I’m very much not interested in what a particular framing is or should we frame things in terms of the benefits of climate action versus the harms of climate change. People debate that, it’s a tactical question. It’s not that it’s not important -- the environmental community can really focus on those questions, but this podcast is something different.  

Environmental advocacy was my first job out of college. I spent five years working for an environmental group in New York, went to law school and then before I came here I started up a think tank that had a pretty substantial advocacy component. One thing I thought to myself in my 20s was, you can spend 100 hours thinking about tactics, but you can have an equal amount of improvement in your performance if you spend 10 hours thinking about strategy. And you can have the same amount of improvement if you think one hour about what your goals are. Because if you get your goals one degree off, that’s a huge problem because all your strategy is oriented towards a goal that’s not quite right. And if you get your strategy off then you’re supplementing them with tactics, that even if successful are going to achieve strategic ends that are a little bit off. And they’re going to be for a slightly incorrect goal.

CM: So the degree of divergence just increases as you proceed with your campaign.

ML: It’s like a boat. At the beginning of your journey, you’re one degree off, you’re going to land in Africa rather than Europe. Whereas at the end of the journey if you’re one degree off, it doesn’t matter. In any case, it’s important to think tactically and strategically and important to think about your goals. This podcast is pitched at the highest level of abstraction which is – how do we think about goals? Not even what goals should we have, but how should we think about that question. So in that sense it’s very removed from the day-to-day of climate politics and policy. Part of my hope is that it’s actually refreshing to take a step out of the tactical and day-to-day and say it’s fun to think about things like what is the right way to think about species, do we owe them an ethical obligation, how should we be modeling this stuff, and are people acting of free will or just responding to their social environment. I think people in the policy trenches can still enjoy these conversations and come away from them energized and excited to return to their work. It’s sometimes nice to have that broader context, use your brain in a different way and be reminded why you care about this stuff in the first place.

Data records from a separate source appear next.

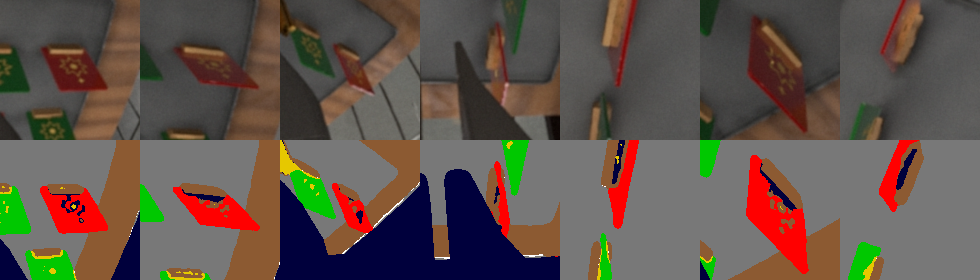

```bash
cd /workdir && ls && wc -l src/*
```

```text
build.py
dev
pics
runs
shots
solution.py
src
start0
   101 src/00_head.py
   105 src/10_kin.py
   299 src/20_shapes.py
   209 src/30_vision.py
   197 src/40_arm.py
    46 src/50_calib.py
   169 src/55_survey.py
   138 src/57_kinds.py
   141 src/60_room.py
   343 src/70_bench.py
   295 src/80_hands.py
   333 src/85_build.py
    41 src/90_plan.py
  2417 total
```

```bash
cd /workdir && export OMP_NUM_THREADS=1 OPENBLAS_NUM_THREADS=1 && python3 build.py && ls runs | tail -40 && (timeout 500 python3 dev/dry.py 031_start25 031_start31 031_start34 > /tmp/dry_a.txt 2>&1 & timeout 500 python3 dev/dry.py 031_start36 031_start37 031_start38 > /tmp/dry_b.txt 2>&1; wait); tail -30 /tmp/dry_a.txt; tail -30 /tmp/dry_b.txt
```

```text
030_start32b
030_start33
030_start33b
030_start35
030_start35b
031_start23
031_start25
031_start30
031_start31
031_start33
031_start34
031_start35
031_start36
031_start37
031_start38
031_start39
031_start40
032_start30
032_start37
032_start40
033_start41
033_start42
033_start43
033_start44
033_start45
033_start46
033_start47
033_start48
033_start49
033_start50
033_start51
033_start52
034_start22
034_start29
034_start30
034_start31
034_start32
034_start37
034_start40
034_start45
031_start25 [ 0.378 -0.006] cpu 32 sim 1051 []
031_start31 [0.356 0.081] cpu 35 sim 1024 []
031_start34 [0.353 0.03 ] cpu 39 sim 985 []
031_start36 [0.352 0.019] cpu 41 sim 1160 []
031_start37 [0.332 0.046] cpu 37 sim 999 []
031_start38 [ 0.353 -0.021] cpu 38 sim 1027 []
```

CM: Who would you in your wildest dreams want to interview for Free Range? Is there anybody out there who would be your top guest?

ML: Honestly, Elizabeth Kolbert was early on and she was on a list that I wrote at the beginning of the podcast for “maybe someday.” I was super fortunate to get her on the podcast early on so it’s kind of tough to come up with who the second would be. Because you could say someone like Bill McKibben, but it’s really not a Bill McKibben-kind of podcast. I mean, a former EPA (Environmental Protection Agency) administrator would be interesting, but that’s a little bit in the weeds.

CM: How about globally? Are you doing an internationally?

ML: I had an Australian on the show. Nick Agar, a philosopher.

CM: Maybe you could branch out into that?

ML: Yeah, I think that’s interesting. The conversation is different in Europe and in India. It would be interesting. I’d have to figure out who exactly… I’m pretty enmeshed in the US discourse.

CM: How long will you keep doing the podcast?

ML: Good question. I’ve set a goal of 100 episodes and then will reassess whether this is a good use of my time. I’ve been enjoying it and if I stop enjoying it I would quit, frankly. I think at 100 episodes, I’ll see if people are finding this helpful. I’m not going to run out of interesting people to talk to, that’s for sure. So as long as my dean thinks this is a good use of my time, I think I’ll keep doing it.